Sturz in den Ruin

SPIEGEL SPECIAL Geschichte 1/2008

Im Oktober 1929 riss die Finanzkrise an der Wall Street die Weltwirtschaft in den Abgrund. Die Weimarer Republik traf der Schock schwer. Doch erst die Deflationspolitik der Regierung Brüning wurde Deutschland zum Verhängnis – und ebnete Adolf Hitler den Weg.

Schon der Morgen war anders als alle Tage, die Winston Churchill bisher erlebt hatte. Der spätere Premierminister Seiner Majestät, der auf einer Amerika-Reise in New York Station gemacht hatte, schaute von seinem Zimmer im Luxushotel Savoy-Plaza hinaus auf die Fifth Avenue. Dort drängten sich die Passanten, Feuerwehrleute eilten herbei, doch sie waren zu spät gekommen.

„Direkt unter meinem Fenster hatte sich ein Gentleman 15 Stockwerke in die Tiefe gestürzt“, berichtete Churchill von der Begebenheit in der Frühe des 25. Oktober 1929. Der Mann, der an diesem Freitag in den Tod sprang, gehörte zu den Unglücklichen, die erst ihr Vermögen verloren hatten und dann die Nerven.Später folgte Churchill einer Einladung an die Wall Street. Er nahm auf der Besuchertribüne der Börse Platz, dort machte er seine zweite Grenzerfahrung an diesem Tag. Er wurde Zeuge einer Finanzkrise, wie sie die Welt noch nicht gesehen hatte.

Die Kurse fielen und fielen und fielen, der Ticker ratterte ohne Unterlass, das Papierband konnte die Notierungen gar nicht so schnell ausspucken, wie sie sanken. Ratlos standen die Händler auf dem Parkett, sie sahen aus „wie die Zeitlupenaufnahme eines aufgeschreckten Ameisenhaufens“, beschrieb Churchill, was er von der Empore beobachten konnte.

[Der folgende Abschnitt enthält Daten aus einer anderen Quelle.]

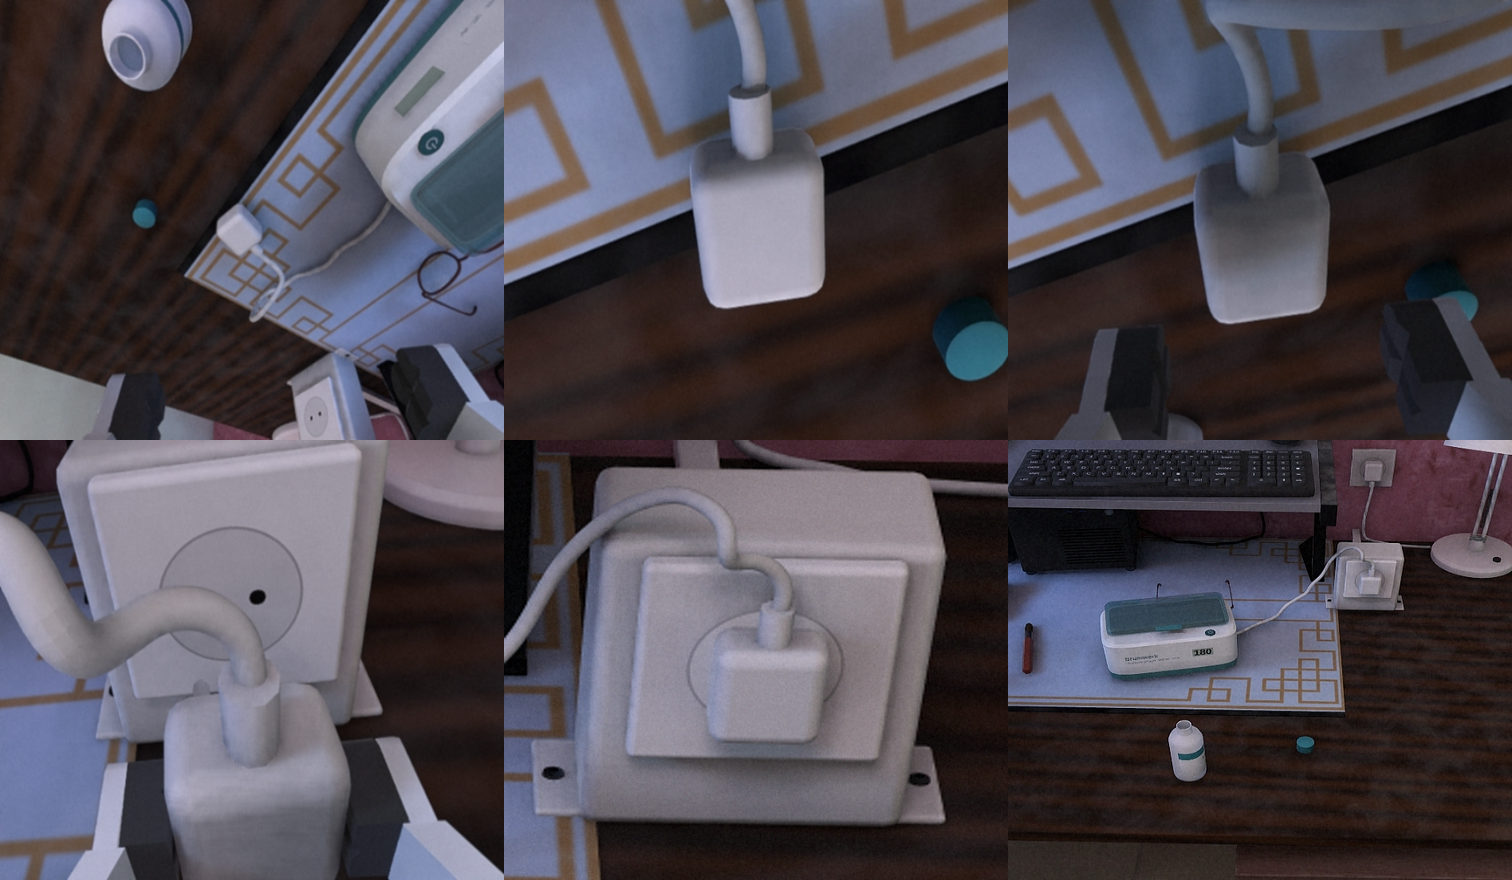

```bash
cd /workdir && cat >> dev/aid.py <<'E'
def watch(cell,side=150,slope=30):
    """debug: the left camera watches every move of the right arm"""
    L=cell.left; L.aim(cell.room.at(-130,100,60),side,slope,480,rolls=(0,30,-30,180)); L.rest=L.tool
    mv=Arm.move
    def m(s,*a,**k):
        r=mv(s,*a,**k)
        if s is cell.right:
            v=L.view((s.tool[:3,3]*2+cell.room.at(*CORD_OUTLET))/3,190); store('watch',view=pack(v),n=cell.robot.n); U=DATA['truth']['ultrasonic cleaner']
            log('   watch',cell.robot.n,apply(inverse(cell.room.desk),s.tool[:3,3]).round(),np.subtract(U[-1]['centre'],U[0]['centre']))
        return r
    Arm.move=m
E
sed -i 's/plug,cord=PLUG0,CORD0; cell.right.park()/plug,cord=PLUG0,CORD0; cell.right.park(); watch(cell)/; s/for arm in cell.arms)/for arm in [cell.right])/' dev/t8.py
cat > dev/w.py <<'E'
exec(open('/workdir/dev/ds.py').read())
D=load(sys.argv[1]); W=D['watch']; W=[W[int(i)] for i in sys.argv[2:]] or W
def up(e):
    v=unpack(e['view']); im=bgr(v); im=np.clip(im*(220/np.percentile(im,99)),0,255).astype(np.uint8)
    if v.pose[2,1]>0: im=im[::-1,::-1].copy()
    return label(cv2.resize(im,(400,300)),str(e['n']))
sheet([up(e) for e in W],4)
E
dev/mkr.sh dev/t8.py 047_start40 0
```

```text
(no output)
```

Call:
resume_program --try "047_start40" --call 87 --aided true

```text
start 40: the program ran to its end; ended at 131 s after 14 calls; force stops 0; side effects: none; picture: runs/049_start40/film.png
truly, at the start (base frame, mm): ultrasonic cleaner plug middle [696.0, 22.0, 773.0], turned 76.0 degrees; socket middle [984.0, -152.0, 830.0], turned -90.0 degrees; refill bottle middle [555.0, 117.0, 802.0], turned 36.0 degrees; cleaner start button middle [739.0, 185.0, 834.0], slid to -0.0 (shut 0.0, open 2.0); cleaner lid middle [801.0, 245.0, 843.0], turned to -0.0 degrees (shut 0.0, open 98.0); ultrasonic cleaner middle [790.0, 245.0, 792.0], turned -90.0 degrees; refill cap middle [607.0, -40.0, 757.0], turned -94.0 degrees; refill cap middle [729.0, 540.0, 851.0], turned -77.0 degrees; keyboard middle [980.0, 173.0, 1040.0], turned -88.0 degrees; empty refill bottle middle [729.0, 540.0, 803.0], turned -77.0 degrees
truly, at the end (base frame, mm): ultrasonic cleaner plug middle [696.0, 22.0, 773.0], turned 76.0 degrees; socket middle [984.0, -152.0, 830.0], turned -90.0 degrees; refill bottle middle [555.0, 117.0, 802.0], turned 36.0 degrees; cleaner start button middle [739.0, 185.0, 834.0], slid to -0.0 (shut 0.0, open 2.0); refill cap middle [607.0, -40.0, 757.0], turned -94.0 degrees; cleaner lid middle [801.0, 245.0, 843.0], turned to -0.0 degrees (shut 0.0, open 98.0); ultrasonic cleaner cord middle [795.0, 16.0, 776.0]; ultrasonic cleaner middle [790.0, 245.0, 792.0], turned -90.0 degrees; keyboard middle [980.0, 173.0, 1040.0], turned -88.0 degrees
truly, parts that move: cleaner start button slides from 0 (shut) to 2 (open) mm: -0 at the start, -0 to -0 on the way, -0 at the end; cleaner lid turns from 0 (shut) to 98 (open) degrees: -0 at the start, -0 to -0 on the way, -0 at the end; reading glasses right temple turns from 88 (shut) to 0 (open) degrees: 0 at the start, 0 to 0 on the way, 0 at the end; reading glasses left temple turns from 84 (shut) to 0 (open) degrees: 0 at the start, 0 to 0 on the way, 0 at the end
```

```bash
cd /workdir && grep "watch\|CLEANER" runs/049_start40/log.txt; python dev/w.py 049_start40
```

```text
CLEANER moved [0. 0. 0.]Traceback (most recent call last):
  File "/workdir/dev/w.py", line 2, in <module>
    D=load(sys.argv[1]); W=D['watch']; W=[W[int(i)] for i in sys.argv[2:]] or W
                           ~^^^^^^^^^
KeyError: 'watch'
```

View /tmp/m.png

Am Tag zuvor war die Verkaufswelle ins Rollen gekommen. Erst verloren nur einzelne Papiere kräftig an Wert, dann schwoll die Bewegung zu einer Massenflucht an. Jeder Händler wollte nur noch raus aus dem Markt, egal zu welchem Preis.

Am Montag setzte sich der Verfall fort, am Dienstag sackten die Kurse ins Bodenlose: Rund 16,4 Millionen Aktien wurden an diesem Tag verramscht, ein Rekord, der fast 40 Jahre hielt. Existenzen wurden vernichtet, Träume waren zerplatzt. Das meiste dessen, was in den Jahren zuvor an Papiervermögen aufgetürmt worden war, hatte der Sturm an der Wall Street fortgeweht.

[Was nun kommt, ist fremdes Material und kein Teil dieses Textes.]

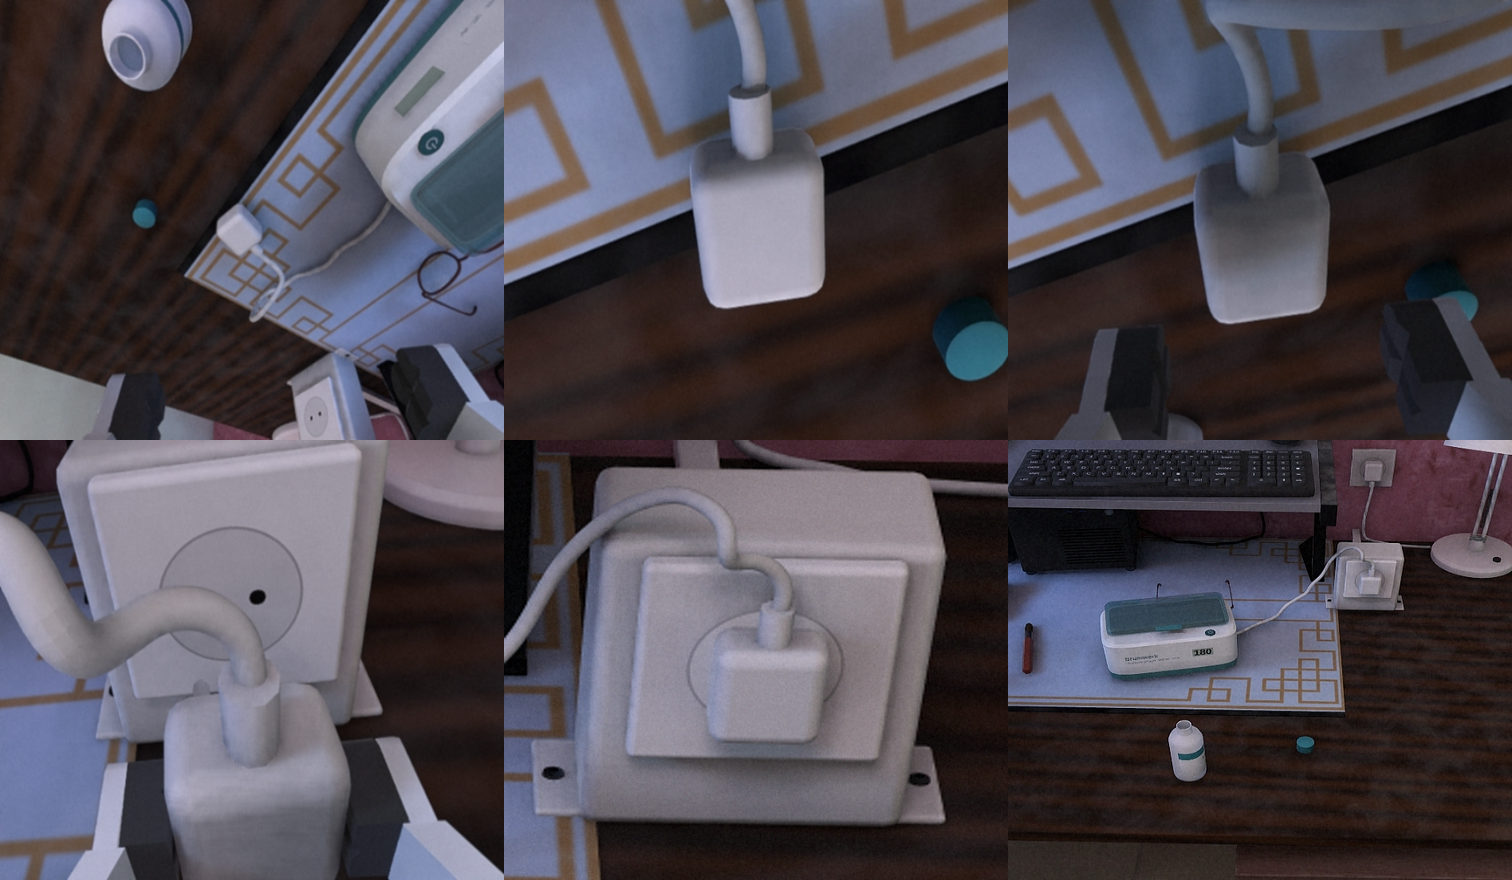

„Wenige Menschen verloren jemals so rapide an Ansehen“, resümierte später der Ökonom John Kenneth Galbraith, „wie die Bankleute von New York in den fünf Tagen vom 24. bis zum 29. Oktober.“

Einen Tag später endete Churchills Besuch in den USA, der Staatsmann nahm das Schiff zurück nach England. Es war gleichsam der Aufbruch in eine andere Zeit.Der Börsenkrach von 1929 war der Auftakt zur ersten Weltwirtschaftskrise, die tatsächlich diesen Namen verdient; ihre Ausläufer waren bis nach Japan und Australien zu spüren. Sie hat nicht nur zahllose Menschen und Unternehmen ruiniert, sie hat die Weltläufte verändert – und ganz besonders das Geschehen in Deutschland. Das „Dritte Reich“, der Zweite Weltkrieg, die Teilung des Landes: All das wäre ohne die globale Wirtschaftskrise nicht denkbar gewesen.